Dentre várias garrafas, compramos um vinho da Castillo Viejo, casa localizada em Canelones, pertinho da capital. A World Wine trazia-os para o Brasil, e um blend de Tannat com Tempranillo chamado Catamayor Gran Vin nos agradava muito. Diante de uma boa oferta pelo El Preciado – gran reserva, o vinho top da casa, não tive dúvidas: trouxe.

Abrimos a garrafa em julho de 2015. A safra era 2011. Predominava a Cabernet Franc, acompanhada por Tannat, Merlot e Cabernet Sauvignon. Um corte de Bordeaux com a inclusão da uva francesa que reina no Uruguai. Quatro anos não fizeram bem ao vinho. Estava duro, verde, difícil de beber. Duas horas depois de aberto, pois nos arrastamos para consumi-lo, passou a entregar algo mais simpático, mas se foi sem deixar saudades. Frustração resume.

Em 2017 fui para um Congresso no Uruguai. Na última tarde, já cansado de ouvir e debater ciência política, eu e mais dois amigos conseguimos uma belíssima visita na Pisano – já relatei essa passagem no blog. Almoçamos nos arredores da casa e descobrimos que antes das 16h00 daria tempo de passar por mais algumas casas que o caminho mostrava. Foi assim que entramos na Pizzorno para uma boa conversa e algumas compras, e pouco tempo depois colocamos, literalmente, a cara na Castillo Viejo. A propriedade parecia meio abandonada, com um ar de desgaste, escura e com todas as portas abertas. Estacionei o carro, andamos a procura de alguém. Era julho, estava frio. Avistei uma porta onde se lia “Oficina”, e imaginei que no escritório poderia encontrar gente. Uma escada estreita e mal iluminada, uma porta no final da subida. Chegamos a titubear, mas enfrentamos.
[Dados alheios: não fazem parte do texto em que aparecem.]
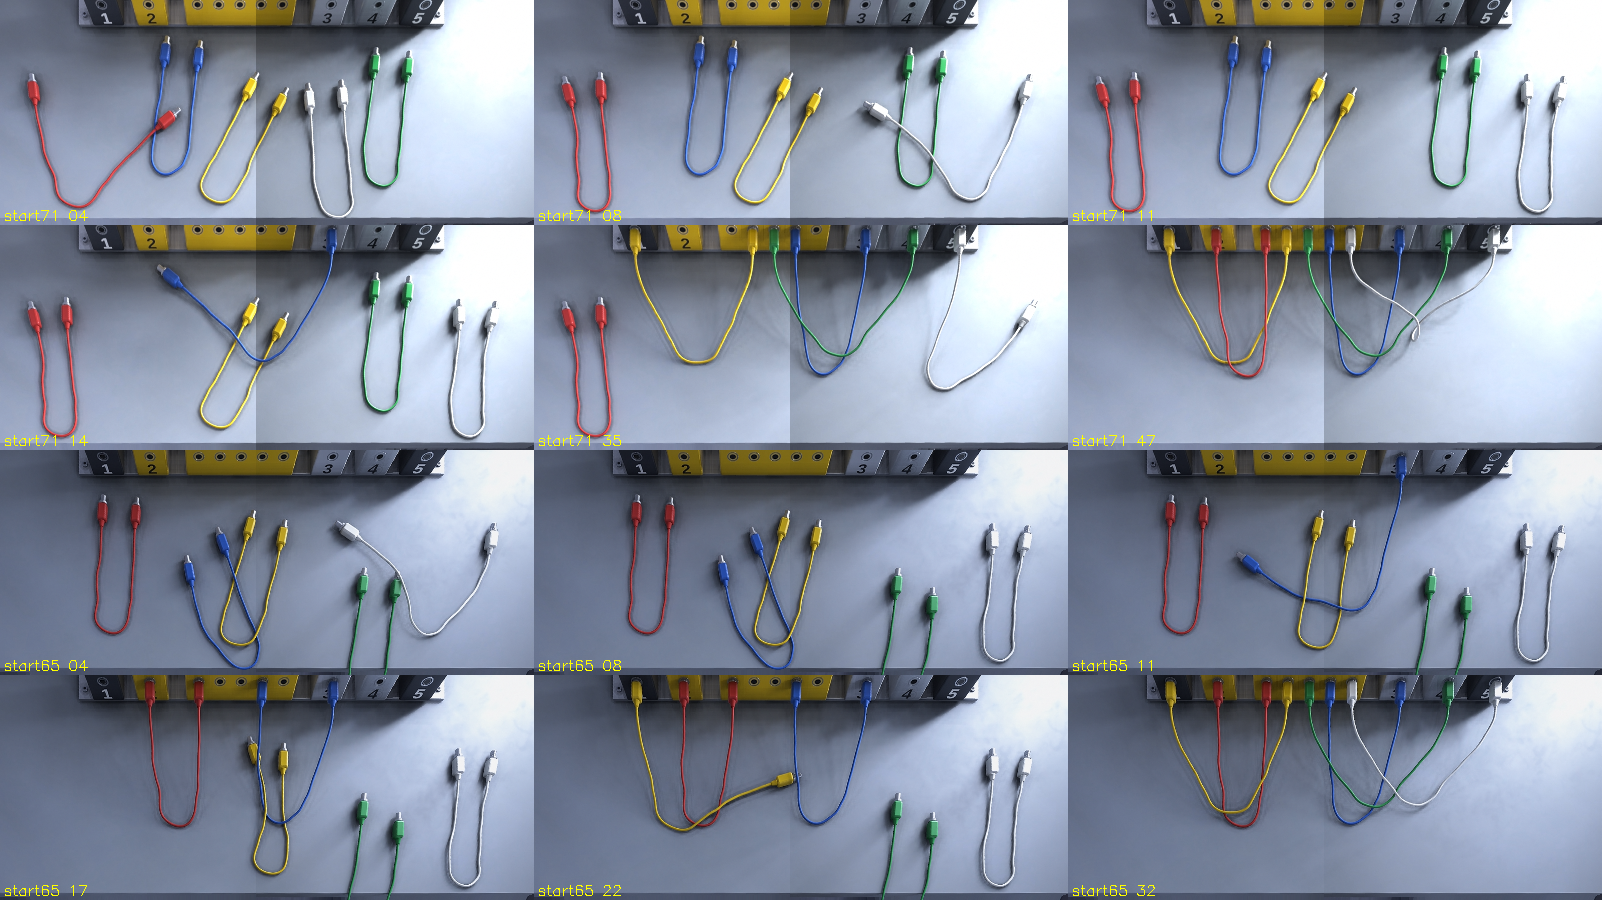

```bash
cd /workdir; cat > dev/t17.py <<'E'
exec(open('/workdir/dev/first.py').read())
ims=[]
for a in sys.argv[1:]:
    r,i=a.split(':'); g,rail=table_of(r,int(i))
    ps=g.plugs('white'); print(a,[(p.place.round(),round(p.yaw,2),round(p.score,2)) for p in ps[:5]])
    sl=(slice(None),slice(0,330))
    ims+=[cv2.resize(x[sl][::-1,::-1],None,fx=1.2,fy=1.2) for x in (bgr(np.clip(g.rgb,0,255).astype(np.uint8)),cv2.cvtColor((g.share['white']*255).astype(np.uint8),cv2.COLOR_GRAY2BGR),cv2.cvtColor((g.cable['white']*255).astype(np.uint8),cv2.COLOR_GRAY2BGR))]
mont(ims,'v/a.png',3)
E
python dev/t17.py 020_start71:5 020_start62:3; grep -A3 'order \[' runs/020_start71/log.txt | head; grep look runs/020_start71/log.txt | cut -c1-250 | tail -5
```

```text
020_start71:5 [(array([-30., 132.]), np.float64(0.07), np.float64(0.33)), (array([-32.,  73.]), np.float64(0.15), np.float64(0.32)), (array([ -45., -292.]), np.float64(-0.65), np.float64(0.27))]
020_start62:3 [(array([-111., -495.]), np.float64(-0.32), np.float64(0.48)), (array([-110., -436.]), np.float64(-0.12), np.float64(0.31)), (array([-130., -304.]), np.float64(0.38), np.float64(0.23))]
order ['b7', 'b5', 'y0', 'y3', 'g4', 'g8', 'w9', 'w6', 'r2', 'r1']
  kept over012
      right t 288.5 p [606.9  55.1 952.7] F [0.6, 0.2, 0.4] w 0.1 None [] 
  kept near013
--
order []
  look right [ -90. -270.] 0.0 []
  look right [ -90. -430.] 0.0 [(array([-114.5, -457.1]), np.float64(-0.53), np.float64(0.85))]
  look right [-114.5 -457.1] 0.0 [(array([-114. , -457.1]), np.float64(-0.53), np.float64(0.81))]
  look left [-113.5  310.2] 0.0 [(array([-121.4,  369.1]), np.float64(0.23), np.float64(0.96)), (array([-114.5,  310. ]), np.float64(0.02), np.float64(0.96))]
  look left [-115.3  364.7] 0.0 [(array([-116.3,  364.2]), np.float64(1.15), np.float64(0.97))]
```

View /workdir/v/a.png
No topo uma pequena recepção apartada do espaço mais amplo por um balcão, telefones tocando, gente trabalhando. Rotina normal, e duas moças nos atenderam de forma muito simpática. Falaram dos vinhos, perguntaram se conhecíamos, e destaquei minhas compras na World Wine. Não falei do El Preciado frustrante de 2015, mas destaquei um bom Viognier e os blends de Tannat e Tempranillo.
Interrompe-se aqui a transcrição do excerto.